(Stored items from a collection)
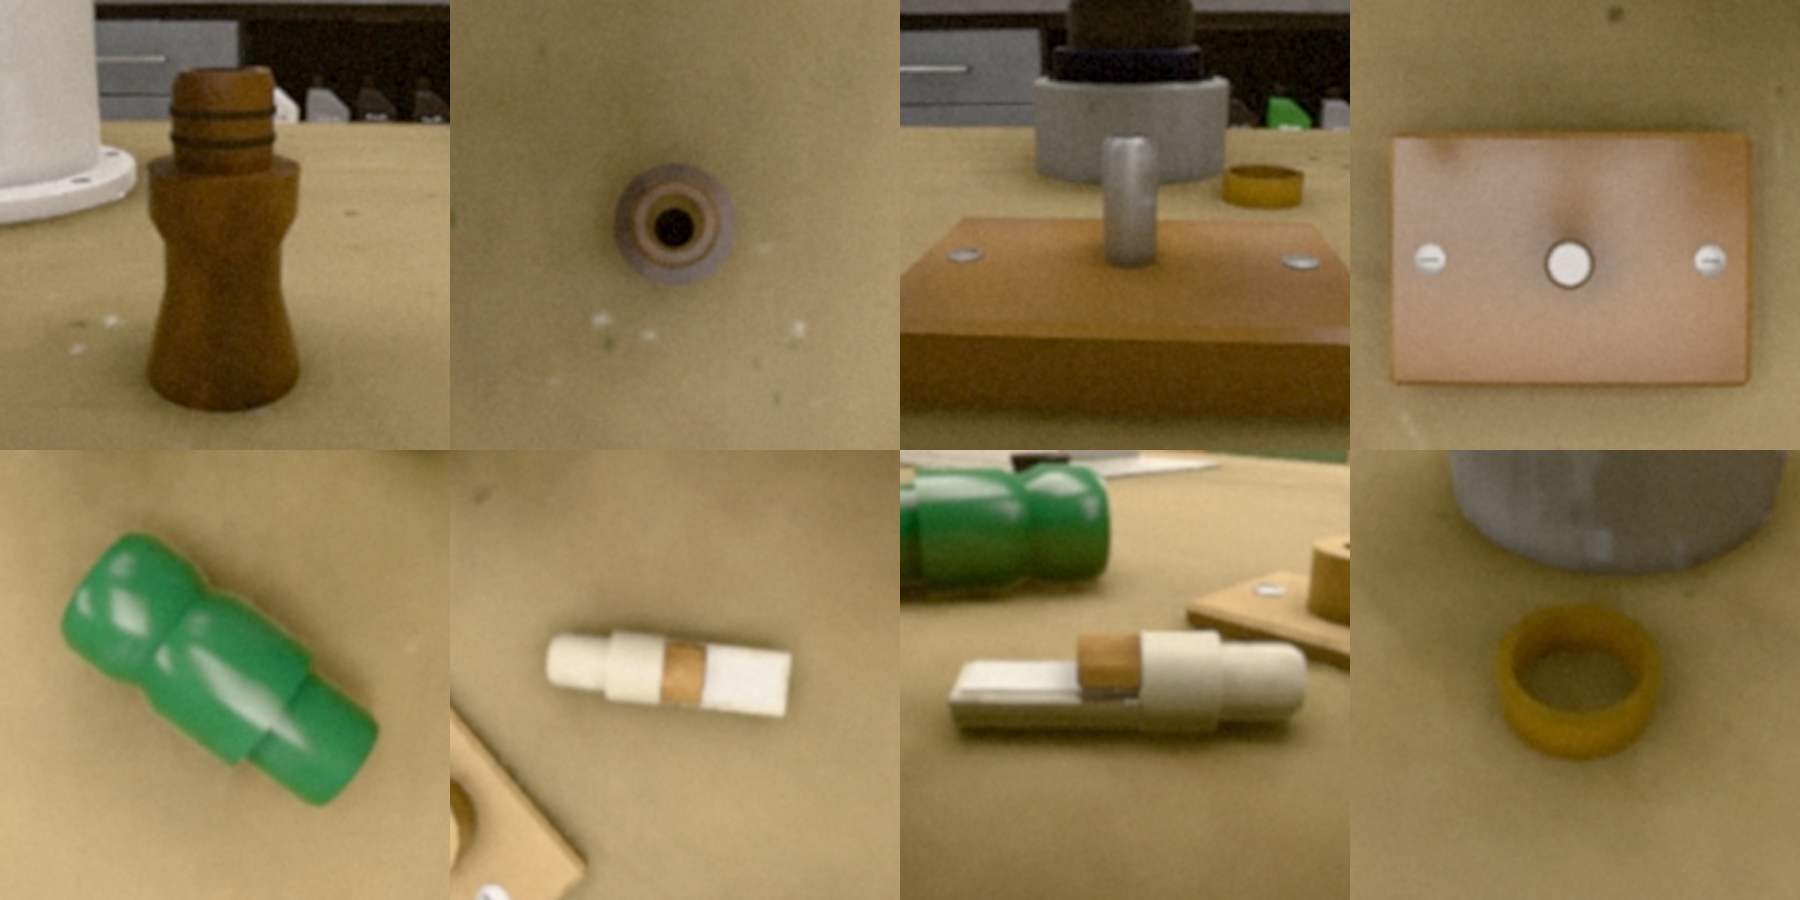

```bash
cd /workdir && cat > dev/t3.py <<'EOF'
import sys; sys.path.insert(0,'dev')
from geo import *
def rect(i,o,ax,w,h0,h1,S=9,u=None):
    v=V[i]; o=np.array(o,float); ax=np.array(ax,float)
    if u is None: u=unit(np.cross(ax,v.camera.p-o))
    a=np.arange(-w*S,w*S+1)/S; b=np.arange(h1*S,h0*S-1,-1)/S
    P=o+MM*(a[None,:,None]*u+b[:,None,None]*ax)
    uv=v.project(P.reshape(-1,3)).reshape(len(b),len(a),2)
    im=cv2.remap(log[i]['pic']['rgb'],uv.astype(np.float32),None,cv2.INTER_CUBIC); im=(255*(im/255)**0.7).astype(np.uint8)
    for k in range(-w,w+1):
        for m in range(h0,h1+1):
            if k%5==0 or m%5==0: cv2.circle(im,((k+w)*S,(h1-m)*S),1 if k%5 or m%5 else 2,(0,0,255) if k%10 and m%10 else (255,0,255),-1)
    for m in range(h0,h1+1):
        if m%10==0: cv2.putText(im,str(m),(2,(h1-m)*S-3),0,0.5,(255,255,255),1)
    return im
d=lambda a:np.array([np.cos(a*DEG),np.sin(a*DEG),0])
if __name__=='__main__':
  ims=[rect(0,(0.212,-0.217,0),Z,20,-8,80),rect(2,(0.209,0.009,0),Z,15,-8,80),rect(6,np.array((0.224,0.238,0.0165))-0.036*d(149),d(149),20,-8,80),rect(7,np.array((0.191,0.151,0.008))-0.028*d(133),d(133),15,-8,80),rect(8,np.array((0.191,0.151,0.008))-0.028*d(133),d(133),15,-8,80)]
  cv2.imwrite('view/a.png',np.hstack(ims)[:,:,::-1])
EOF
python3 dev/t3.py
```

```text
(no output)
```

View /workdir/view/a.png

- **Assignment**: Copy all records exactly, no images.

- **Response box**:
```bash
cd /workdir && cat > dev/t3.py <<'EOF'
import sys; sys.path.insert(0,'dev')
from geo import *
def rect(i,o,ax,w,h0,h1,S=9,u=None):
    v=V[i]; o=np.array(o,float); ax=np.array(ax,float)
    if u is None: u=unit(np.cross(ax,v.camera.p-o))
    a=np.arange(-w*S,w*S+1)/S; b=np.arange(h1*S,h0*S-1,-1)/S
    P=o+MM*(a[None,:,None]*u+b[:,None,None]*ax)
    uv=v.project(P.reshape(-1,3)).reshape(len(b),len(a),2)
    im=cv2.remap(log[i]['pic']['rgb'],uv.astype(np.float32),None,cv2.INTER_CUBIC); im=(255*(im/255)**0.7).astype(np.uint8)
    for k in range(-w,w+1):
        for m in range(h0,h1+1):
            if k%5==0 or m%5==0: cv2.circle(im,((k+w)*S,(h1-m)*S),1 if k%5 or m%5 else 2,(0,0,255) if k%10 and m%10 else (255,0,255),-1)
    for m in range(h0,h1+1):
        if m%10==0: cv2.putText(im,str(m),(2,(h1-m)*S-3),0,0.5,(255,255,255),1)
    return im
d=lambda a:np.array([np.cos(a*DEG),np.sin(a*DEG),0])
if __name__=='__main__':
  ims=[rect(0,(0.212,-0.217,0),Z,20,-8,80),rect(2,(0.209,0.009,0),Z,15,-8,80),rect(6,np.array((0.224,0.238,0.0165))-0.036*d(149),d(149),20,-8,80),rect(7,np.array((0.191,0.151,0.008))-0.028*d(133),d(133),15,-8,80),rect(8,np.array((0.191,0.151,0.008))-0.028*d(133),d(133),15,-8,80)]
  cv2.imwrite('view/a.png',np.hstack(ims)[:,:,::-1])
EOF
python3 dev/t3.py
```

```text
(no output)
```

View /workdir/view/a.png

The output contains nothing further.